Service Discovery Interview: Should You Choose CP or AP? Why?

In cloud‑native and microservice environments, service instances are dynamically deployed and their IP addresses and ports change frequently, making it impossible for clients to know the exact location of a service. To ensure that a client can always find the correct server, a service‑discovery mechanism is introduced.

Why service discovery is needed

Service addresses are not fixed; they may change on each startup.

Services can scale up/down, restart, or be upgraded, causing frequent address changes.

The discovery process typically includes:

Service registration – each service reports its network address to a registration center.

Periodic heartbeat – services send heartbeats to indicate they are alive.

Service deregistration – when a service stops, the center removes it.

Client query – callers fetch the list of available addresses from the center.

Load balancing – the client selects an instance from the list.

CAP theorem recap

CAP (Consistency, Availability, Partition tolerance) states that a distributed system cannot simultaneously guarantee all three properties. Eric Brewer proposed the conjecture in 1998; Gilbert and Lynch proved it in 2002.

C – all nodes see the same data.

A – every request receives a response.

P – the system continues to operate despite network partitions.

Only two of the three can be achieved at the same time.

CAP combinations

CA (ignore P) – unrealistic because networks always experience partitions.

CP (ignore A) – favors strong consistency; used in banking or databases.

AP (ignore C) – favors availability; common in social platforms and ticketing systems.

ZooKeeper‑based service discovery (CP)

ZooKeeper stores service metadata in a znode hierarchy, e.g., /dubbo/com.foo.BarService with providers and consumers sub‑nodes. Providers create temporary nodes under providers so that a crash automatically removes the node. Consumers create temporary nodes under consumers and watch the providers directory for changes. When a provider goes online or offline, ZooKeeper notifies all watchers.

Problems:

Strong consistency forces every write to be replicated to all ZooKeeper nodes, leading to high CPU usage and possible crashes under heavy load.

During a network partition, a minority of ZooKeeper nodes cannot serve discovery requests, breaking the service.

Eureka‑based service discovery (AP)

Eureka‑Client registers itself with an Eureka‑Server and sends a heartbeat every 30 seconds. The server synchronizes registration and heartbeat information to other Eureka servers to keep data consistent. Clients pull the full list of instances from the server.

Problems:

Clients receive all service addresses, even those they do not need, wasting memory.

Clients poll the server periodically, causing stale data and unnecessary traffic.

Each Eureka node stores the entire dataset, leading to memory pressure and limited scalability.

Nacos – hybrid AP/CP

Nacos can operate in AP mode (default) using the Distro protocol when a client registers with ephemeral=true, or switch to CP mode with Raft when ephemeral=false.

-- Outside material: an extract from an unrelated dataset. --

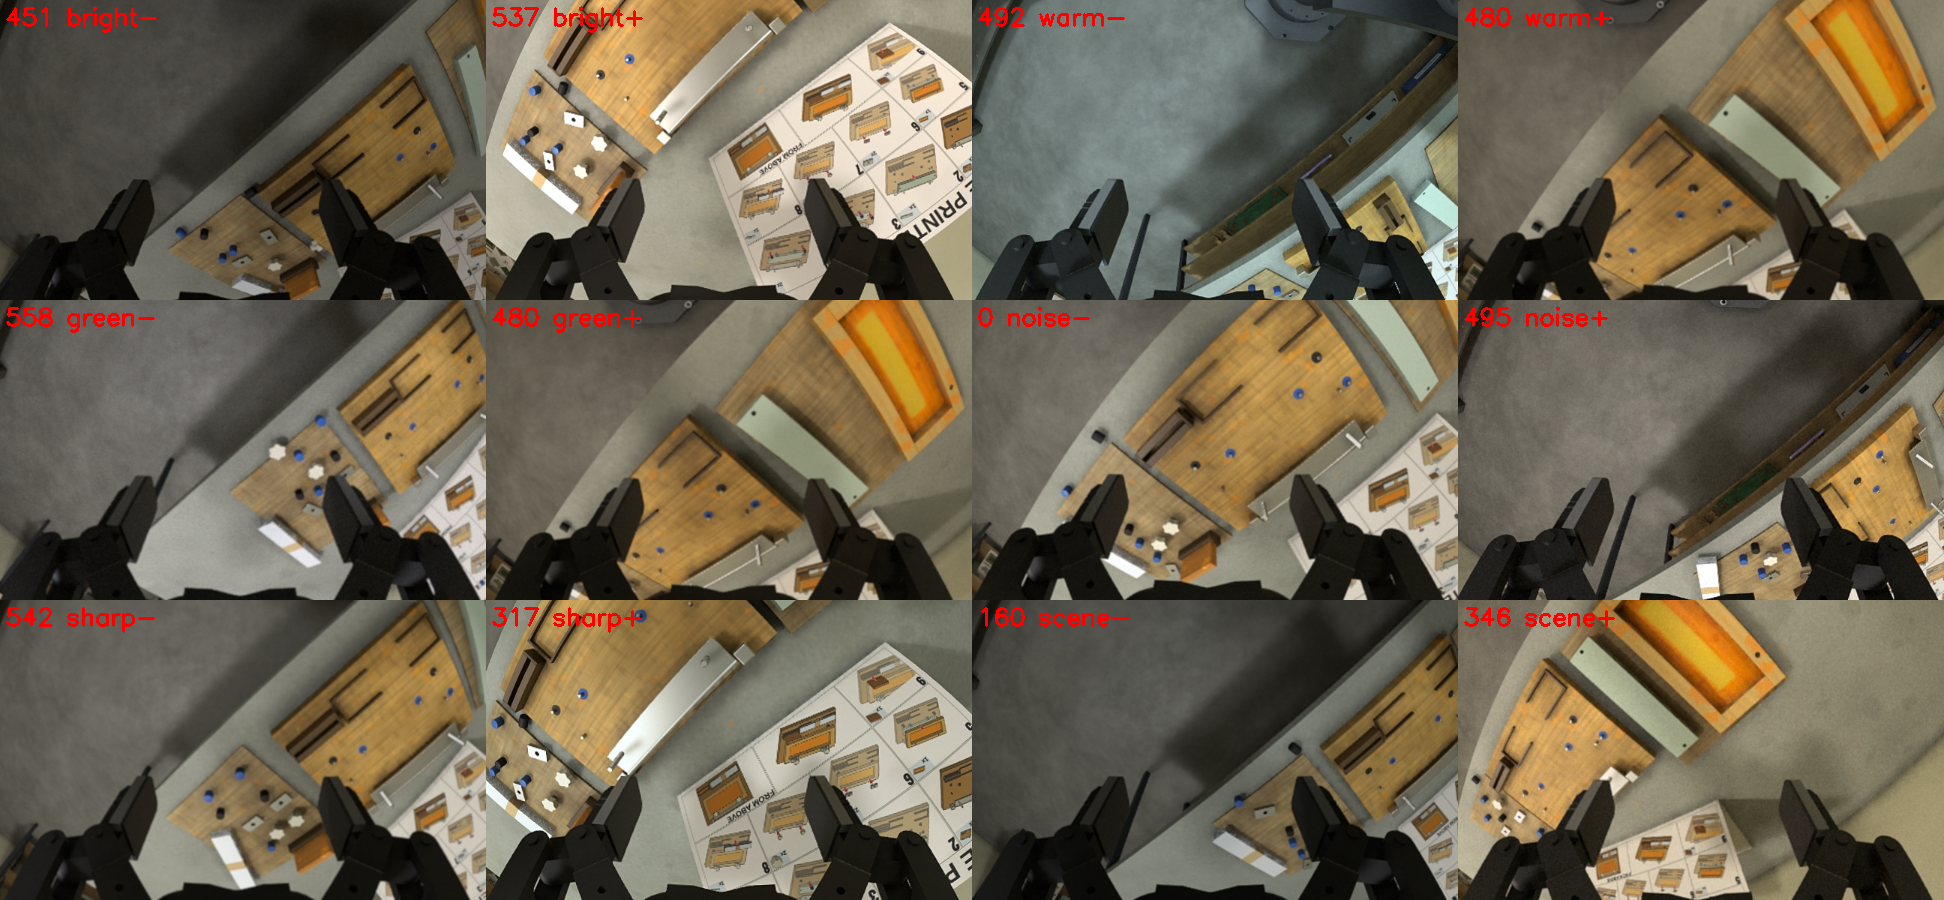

This allows both consistency‑focused and availability‑focused services to coexist in the same cluster.

Improvements over Eureka include batch data synchronization, on‑demand push (actually client‑pull every 30 seconds), and a dual‑cluster architecture separating session handling from data aggregation, which reduces memory usage and improves scalability.

Interview takeaway

In service‑discovery scenarios, availability (A) is usually more important than strict consistency (C) because having some information—even if slightly stale—is better than having none. Therefore, interviewers often expect the AP choice, with the caveat that retry mechanisms and load balancing mitigate occasional stale or wrong addresses.